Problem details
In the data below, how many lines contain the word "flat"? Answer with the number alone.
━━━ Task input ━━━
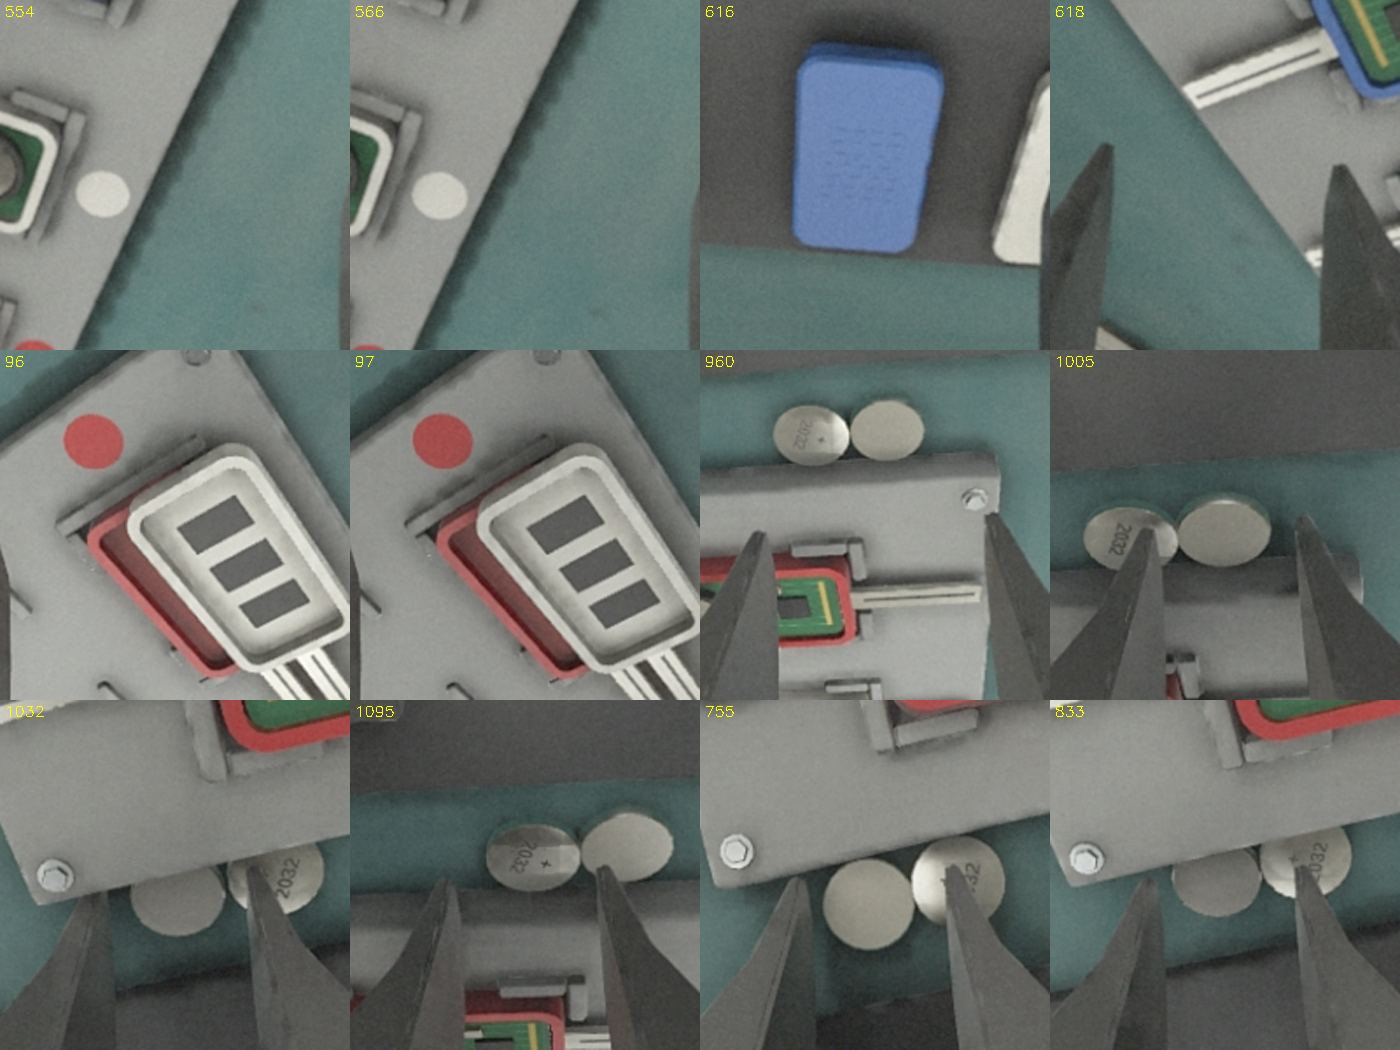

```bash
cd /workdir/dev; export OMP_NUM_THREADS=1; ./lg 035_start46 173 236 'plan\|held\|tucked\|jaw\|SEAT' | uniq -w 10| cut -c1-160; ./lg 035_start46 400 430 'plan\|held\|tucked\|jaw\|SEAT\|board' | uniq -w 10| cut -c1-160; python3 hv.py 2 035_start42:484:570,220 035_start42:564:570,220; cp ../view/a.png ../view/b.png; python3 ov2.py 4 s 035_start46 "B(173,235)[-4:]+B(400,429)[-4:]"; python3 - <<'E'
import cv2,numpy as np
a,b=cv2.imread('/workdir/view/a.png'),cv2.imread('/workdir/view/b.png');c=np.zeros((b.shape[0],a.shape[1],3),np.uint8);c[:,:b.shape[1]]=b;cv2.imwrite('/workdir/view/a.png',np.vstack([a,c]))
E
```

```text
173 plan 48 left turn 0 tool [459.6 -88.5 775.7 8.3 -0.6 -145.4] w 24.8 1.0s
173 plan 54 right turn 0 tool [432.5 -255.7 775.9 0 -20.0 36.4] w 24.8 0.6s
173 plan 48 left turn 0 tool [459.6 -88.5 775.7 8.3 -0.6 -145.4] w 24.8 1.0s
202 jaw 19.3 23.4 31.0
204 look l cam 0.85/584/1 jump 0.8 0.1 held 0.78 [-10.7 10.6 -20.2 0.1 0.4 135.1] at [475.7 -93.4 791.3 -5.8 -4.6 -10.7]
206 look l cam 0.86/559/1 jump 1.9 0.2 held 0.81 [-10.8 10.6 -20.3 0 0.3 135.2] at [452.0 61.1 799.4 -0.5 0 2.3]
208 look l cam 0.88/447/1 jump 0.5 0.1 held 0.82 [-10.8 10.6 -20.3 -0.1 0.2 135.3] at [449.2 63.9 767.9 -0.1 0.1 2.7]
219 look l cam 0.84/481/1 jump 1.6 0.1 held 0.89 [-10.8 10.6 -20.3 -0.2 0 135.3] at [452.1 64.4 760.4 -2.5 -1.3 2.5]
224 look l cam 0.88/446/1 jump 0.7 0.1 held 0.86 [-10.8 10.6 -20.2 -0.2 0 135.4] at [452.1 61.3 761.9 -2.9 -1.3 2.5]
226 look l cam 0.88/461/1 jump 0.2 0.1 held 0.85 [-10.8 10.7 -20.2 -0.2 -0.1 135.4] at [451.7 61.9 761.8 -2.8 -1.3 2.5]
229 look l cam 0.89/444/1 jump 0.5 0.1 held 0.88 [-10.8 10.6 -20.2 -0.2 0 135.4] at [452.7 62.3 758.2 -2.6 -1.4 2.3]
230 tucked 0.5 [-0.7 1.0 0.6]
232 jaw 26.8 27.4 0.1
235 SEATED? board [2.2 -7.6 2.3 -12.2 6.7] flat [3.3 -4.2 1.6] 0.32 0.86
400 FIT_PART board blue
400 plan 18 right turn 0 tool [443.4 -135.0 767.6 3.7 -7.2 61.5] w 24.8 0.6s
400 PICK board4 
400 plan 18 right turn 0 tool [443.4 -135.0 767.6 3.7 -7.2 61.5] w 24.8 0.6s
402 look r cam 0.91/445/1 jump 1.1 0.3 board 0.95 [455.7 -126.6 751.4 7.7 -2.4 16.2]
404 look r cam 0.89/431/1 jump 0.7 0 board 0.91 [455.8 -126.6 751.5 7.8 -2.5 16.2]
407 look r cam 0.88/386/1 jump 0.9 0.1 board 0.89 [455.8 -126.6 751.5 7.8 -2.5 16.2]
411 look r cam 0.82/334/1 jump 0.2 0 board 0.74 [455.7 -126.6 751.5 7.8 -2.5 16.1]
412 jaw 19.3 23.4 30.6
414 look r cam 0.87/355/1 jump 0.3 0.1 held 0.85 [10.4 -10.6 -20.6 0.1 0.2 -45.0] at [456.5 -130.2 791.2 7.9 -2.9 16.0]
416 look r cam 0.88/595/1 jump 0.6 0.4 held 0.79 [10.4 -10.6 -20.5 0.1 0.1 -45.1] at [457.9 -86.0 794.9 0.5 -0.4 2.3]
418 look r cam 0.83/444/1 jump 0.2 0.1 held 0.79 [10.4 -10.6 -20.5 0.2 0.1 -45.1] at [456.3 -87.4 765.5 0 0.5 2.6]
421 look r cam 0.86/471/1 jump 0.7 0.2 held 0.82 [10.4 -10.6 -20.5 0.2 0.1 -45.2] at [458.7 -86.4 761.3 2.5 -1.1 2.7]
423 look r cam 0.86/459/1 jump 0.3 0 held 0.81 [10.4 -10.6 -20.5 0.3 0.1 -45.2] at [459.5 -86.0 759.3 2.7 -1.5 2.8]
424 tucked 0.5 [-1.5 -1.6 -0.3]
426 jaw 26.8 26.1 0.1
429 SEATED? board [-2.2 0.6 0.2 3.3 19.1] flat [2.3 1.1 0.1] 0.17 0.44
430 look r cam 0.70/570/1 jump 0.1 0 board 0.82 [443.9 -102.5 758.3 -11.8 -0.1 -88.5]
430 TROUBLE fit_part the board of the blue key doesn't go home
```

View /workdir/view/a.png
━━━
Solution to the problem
2